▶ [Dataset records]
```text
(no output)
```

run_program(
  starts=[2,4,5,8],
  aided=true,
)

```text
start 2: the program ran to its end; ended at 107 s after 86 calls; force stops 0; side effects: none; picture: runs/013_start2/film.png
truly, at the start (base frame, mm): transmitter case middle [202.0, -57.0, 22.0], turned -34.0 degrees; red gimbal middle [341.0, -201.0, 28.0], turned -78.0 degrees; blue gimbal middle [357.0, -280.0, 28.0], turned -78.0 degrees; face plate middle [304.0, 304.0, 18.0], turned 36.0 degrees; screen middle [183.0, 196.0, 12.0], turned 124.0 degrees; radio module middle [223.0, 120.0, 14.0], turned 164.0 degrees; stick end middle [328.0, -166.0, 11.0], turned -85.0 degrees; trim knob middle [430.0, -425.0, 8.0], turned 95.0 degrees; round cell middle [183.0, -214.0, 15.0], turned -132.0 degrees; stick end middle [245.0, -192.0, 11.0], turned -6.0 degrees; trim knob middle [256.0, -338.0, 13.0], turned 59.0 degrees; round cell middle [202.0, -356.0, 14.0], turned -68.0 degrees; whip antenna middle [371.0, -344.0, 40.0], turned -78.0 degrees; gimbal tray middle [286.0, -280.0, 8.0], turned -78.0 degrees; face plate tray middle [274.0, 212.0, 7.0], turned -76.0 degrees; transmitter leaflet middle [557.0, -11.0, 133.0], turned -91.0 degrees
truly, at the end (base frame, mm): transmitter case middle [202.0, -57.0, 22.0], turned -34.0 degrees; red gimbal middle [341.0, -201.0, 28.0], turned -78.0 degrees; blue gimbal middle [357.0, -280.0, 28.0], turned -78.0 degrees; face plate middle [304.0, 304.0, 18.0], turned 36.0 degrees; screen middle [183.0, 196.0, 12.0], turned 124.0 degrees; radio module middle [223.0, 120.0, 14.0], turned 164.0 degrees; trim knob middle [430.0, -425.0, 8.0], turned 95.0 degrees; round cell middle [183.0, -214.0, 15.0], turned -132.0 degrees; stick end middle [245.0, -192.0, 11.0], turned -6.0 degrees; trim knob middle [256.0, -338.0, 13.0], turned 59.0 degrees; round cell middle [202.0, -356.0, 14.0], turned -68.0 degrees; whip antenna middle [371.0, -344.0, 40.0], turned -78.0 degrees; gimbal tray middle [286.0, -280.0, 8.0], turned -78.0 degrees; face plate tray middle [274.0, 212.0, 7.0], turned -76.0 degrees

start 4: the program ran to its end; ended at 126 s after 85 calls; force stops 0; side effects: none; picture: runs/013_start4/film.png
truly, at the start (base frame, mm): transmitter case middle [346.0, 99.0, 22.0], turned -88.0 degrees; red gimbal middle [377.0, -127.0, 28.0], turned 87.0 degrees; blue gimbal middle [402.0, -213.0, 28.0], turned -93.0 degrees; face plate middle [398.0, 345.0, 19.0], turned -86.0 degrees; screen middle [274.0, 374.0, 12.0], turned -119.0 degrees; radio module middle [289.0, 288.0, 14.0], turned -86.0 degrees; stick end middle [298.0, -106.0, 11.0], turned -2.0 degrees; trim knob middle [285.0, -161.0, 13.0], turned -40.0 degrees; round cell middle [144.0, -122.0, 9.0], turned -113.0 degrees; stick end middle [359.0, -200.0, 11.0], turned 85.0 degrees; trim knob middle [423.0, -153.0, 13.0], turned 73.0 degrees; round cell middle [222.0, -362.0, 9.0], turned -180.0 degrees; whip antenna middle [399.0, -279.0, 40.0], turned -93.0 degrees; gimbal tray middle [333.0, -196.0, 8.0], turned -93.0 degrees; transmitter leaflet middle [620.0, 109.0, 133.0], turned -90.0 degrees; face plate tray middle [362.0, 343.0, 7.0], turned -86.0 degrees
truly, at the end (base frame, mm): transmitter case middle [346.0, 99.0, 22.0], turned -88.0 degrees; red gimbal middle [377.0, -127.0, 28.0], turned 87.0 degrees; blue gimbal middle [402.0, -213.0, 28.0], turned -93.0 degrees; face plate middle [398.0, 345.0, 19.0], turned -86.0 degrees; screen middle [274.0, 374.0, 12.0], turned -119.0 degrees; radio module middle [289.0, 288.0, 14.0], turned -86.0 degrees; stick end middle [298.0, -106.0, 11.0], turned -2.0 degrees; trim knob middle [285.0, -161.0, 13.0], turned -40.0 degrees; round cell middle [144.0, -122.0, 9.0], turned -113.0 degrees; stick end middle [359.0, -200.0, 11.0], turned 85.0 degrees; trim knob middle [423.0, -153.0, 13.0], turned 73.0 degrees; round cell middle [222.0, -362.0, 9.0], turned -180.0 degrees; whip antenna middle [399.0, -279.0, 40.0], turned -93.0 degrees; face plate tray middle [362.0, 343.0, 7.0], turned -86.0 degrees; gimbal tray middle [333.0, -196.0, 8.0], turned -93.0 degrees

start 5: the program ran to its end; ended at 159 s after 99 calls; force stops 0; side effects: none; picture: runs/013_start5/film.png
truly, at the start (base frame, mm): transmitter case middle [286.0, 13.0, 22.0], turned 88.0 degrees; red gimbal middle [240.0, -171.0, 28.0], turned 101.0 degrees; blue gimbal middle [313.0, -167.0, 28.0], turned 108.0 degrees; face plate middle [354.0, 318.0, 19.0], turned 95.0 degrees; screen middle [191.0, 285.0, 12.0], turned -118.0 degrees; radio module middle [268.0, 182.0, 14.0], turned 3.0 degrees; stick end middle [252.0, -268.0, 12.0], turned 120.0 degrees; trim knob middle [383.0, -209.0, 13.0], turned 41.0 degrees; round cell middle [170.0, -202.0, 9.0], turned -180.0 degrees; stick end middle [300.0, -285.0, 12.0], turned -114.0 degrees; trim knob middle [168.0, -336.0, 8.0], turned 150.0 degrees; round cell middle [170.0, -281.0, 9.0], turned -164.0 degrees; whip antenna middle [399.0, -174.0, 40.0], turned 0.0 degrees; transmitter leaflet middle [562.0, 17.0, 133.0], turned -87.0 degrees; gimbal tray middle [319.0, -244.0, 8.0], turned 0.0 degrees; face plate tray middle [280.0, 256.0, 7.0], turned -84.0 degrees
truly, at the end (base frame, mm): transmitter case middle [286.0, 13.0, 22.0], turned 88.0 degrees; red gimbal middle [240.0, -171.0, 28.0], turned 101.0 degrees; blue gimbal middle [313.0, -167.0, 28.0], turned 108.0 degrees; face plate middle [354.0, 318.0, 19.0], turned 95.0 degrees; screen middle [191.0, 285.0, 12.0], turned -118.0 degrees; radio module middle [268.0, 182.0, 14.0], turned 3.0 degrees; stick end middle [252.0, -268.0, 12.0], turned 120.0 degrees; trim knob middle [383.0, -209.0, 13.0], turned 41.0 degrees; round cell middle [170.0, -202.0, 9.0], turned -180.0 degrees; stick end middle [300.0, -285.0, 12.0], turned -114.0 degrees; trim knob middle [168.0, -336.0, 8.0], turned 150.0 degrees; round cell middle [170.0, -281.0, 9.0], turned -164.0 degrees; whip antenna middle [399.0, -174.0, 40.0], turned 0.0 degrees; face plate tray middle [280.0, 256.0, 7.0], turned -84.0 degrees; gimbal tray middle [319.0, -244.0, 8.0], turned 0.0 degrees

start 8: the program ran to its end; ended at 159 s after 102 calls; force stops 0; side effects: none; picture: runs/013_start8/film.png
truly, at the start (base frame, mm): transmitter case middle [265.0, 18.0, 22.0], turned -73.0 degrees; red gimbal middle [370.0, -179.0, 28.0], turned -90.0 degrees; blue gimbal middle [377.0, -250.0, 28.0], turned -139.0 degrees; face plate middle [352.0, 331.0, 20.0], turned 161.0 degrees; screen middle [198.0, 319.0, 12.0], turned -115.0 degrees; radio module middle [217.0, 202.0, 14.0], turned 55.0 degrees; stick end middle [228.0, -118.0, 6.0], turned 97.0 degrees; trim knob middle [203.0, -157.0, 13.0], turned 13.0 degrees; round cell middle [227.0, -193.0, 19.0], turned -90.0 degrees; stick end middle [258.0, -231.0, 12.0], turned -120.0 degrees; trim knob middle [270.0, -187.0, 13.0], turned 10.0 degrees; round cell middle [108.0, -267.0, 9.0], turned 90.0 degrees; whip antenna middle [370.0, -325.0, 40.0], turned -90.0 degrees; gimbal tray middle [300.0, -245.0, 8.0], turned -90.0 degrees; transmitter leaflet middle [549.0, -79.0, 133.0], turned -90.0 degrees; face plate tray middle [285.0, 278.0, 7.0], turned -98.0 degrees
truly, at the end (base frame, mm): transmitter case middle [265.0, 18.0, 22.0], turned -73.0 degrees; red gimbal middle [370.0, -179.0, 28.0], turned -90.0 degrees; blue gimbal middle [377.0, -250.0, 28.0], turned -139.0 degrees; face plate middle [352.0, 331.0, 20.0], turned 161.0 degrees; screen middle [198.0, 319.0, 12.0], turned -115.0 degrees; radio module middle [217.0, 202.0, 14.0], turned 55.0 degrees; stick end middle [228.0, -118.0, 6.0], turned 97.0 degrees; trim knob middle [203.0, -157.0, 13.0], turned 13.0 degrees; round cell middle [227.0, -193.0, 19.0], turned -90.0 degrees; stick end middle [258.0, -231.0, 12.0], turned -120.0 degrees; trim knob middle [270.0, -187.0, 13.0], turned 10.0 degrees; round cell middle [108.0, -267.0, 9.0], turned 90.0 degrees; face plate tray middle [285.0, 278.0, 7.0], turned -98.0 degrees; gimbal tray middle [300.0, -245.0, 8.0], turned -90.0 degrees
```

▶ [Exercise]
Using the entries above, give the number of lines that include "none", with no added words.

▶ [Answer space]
4